Não se teve mais notícias sobre a execução do projeto até a publicação dessa pesquisa.

5 Comments on A história do sururu alagoano

  1. Claudio de Mendonça Ribeiro // 8 de dezembro de 2018 em 08:15 //

    Bom dia a todos.
    Prezado Ticianeli, grato pela publicação desta edição de História de Alagoas sobre o sururu. Como já comentei anteriormente, nasci em Fernão Velho, portanto às margens da Lagoa Mundaú. Foi o sururu, além do peixe, do siri, do caranguejo etc, que me alimentou e a minha família. Só lamento que a Lagoa Mundaú tenha sido poluída e, com isso, destruído o sururu. Torço para o novo projeto seja implementado. Grato, Claudio Ribeiro

  2. Osvaldo Epifanio // 8 de dezembro de 2018 em 14:52 //

    Olá, Galego.
    Como o seu leitor Cláudio Ribeiro, também nasci em Fernão-Velho. Foi o sururu nossa grande marca culinária e cultural. Não existia Fernão-Velho sem o sururu. O inverso é mais uma verdade incontestável também. Os dois formavam um casal de alianças gêmeas. Não se concebia que a terra-mãe da Rua da Mangueira ficasse sem sururu. Todos – operários, patrões, meninos, mocinhas, o padre, o pescador, o contra-mestre da fábrica, o vendedor de algodão doce, o fogueteiro da Igreja de São José Operário e o Sebastião Barbeiro (meu velho) – eram uma só alma debruçada no prato do capote.

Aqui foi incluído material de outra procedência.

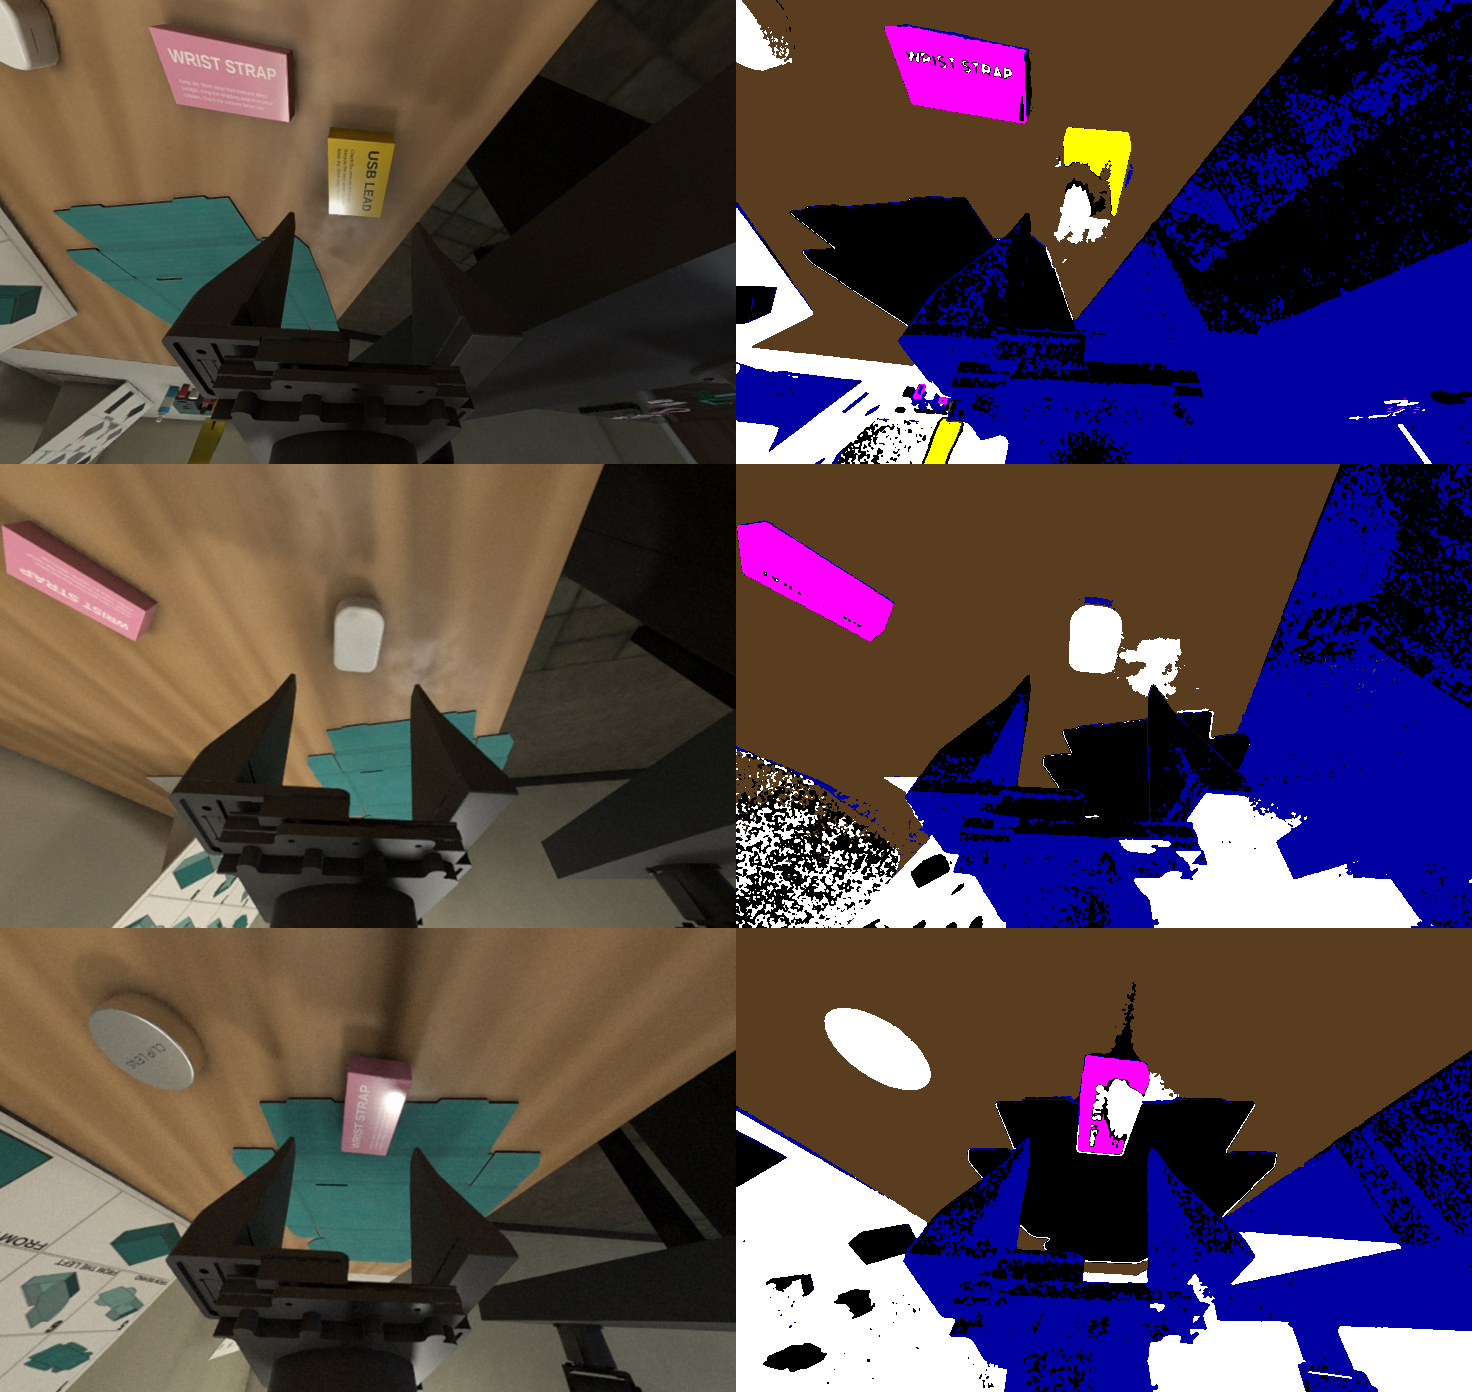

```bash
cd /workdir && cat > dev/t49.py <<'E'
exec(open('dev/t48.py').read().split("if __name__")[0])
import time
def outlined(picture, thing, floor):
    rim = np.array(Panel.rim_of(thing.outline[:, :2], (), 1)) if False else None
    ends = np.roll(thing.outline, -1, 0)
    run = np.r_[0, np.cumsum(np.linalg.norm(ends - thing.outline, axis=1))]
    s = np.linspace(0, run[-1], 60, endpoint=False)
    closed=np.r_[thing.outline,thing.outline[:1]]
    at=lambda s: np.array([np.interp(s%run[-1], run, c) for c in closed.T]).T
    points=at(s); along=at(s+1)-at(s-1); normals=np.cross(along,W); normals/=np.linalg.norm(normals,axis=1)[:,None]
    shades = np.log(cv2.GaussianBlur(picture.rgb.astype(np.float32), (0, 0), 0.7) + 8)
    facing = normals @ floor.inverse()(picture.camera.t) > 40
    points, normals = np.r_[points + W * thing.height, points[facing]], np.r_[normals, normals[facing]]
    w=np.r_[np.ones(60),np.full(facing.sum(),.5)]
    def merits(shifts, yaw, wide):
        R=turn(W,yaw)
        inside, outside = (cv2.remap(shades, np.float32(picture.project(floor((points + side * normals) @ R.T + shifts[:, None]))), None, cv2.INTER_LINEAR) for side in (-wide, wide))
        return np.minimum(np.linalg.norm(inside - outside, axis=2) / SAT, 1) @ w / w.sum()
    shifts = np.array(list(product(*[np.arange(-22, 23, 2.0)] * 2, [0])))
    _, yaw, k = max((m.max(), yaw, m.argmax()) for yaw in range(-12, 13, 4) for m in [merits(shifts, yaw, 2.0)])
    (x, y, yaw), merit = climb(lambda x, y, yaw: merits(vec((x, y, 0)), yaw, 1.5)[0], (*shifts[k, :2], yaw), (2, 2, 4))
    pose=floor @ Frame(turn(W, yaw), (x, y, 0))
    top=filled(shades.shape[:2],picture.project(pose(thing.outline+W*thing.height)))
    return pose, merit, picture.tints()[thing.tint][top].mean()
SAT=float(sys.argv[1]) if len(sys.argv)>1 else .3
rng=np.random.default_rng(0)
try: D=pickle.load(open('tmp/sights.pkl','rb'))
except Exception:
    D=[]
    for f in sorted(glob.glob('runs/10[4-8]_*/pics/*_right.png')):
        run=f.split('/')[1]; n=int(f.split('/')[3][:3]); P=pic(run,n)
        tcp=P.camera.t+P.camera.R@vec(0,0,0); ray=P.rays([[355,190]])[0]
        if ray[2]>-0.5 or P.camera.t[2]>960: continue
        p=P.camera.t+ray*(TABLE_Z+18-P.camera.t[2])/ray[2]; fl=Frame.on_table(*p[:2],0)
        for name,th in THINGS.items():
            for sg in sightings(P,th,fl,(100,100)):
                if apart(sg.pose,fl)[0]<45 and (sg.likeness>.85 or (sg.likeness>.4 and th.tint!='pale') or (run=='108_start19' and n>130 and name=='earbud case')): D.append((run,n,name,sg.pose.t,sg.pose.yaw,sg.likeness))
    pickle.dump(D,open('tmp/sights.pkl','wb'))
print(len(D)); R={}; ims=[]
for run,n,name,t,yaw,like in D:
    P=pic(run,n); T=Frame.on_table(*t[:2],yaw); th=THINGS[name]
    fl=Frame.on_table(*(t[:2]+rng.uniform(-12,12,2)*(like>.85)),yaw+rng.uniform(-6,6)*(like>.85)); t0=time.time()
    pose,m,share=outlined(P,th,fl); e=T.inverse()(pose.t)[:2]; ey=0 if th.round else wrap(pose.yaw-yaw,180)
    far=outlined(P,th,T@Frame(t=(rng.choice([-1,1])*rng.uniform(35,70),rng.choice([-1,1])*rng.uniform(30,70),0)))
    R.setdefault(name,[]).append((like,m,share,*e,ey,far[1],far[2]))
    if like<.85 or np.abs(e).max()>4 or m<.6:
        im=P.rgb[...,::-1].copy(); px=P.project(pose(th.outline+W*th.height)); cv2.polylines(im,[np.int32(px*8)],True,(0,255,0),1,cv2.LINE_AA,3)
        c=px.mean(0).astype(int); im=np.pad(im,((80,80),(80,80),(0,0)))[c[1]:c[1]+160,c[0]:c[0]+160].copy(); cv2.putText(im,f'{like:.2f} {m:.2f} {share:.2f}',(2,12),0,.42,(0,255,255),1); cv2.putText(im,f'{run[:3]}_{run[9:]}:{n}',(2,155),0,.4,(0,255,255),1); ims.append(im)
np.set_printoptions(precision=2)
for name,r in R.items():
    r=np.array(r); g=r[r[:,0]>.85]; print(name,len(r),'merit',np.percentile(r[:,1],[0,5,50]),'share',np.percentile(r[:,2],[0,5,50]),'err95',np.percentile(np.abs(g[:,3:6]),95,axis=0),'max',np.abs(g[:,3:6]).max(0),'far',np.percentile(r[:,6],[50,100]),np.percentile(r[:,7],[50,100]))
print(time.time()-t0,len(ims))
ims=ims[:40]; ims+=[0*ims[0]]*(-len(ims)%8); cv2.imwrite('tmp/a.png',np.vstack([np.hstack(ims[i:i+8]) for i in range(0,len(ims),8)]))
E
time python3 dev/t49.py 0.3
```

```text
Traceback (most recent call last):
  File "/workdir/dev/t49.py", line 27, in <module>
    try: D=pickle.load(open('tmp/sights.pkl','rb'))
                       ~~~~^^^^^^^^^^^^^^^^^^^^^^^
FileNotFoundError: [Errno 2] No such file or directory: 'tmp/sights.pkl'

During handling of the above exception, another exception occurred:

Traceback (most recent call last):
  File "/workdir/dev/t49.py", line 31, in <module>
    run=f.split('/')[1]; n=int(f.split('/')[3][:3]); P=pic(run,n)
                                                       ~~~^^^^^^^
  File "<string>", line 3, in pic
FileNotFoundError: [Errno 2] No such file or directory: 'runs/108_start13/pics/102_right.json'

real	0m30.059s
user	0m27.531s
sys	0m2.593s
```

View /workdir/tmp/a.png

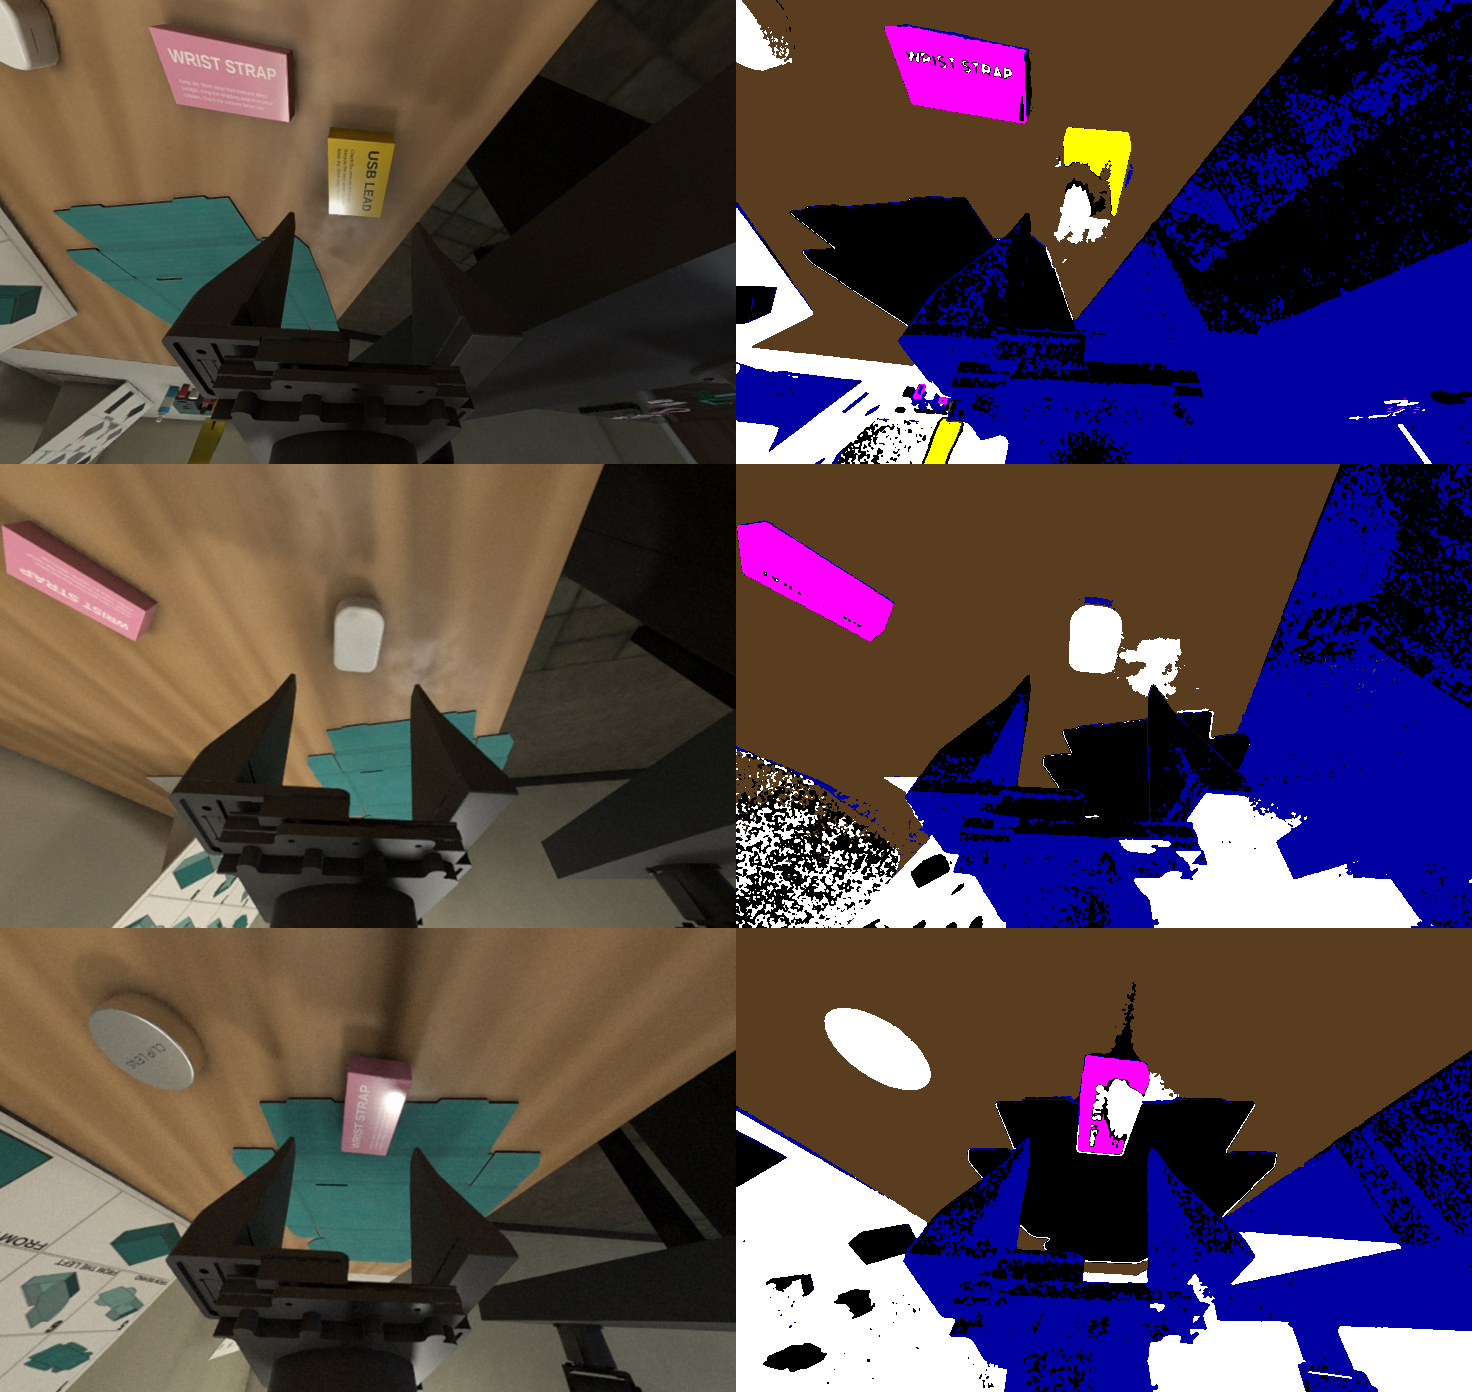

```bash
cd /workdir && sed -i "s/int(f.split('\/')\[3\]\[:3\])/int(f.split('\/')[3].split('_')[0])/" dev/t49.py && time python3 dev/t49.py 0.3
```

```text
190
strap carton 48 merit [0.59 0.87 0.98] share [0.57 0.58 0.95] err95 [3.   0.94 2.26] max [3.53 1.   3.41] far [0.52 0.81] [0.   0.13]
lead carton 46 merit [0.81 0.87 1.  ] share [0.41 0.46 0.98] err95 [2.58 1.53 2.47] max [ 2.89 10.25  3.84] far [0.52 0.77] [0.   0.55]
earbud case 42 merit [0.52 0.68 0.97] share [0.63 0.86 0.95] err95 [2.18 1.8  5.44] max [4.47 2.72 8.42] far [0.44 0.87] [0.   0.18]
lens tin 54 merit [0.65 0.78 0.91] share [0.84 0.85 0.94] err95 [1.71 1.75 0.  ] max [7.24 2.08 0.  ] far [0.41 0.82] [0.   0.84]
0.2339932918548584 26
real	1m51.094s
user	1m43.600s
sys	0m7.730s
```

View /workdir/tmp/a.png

    Parabéns, Galego pelo resgate de um tesouro alagoano e fernão-velhense.

    Abraços do Osvaldo (Pife)

  3. André José Soares Silva // 10 de dezembro de 2018 em 09:43 //

    Eu fico a imaginar…
    Se com tanta agressão a nossa Lagoa Mundaú, ainda alimenta tantas famílias as suas margens, imagine se a despoluição do complexo estuarino lagunar Mundaú Manguaba saísse do papel…?!

  4. alguem saber sobre a reproduçao do sururu?

  5. Valfrânio Medeiros // 11 de junho de 2021 em 10:08 //

    Que história sensacional essa do sururu alagoano, parabéns ao autor. Como alagoano, orgulhoso da sua terra, falo sempre que sururu só em Alagoas, o resto é mexilhão, embora esse molusco seja parente do nosso “Vivente das Alagoas”, parodiando o Velho Graça (Graciliano Ramos.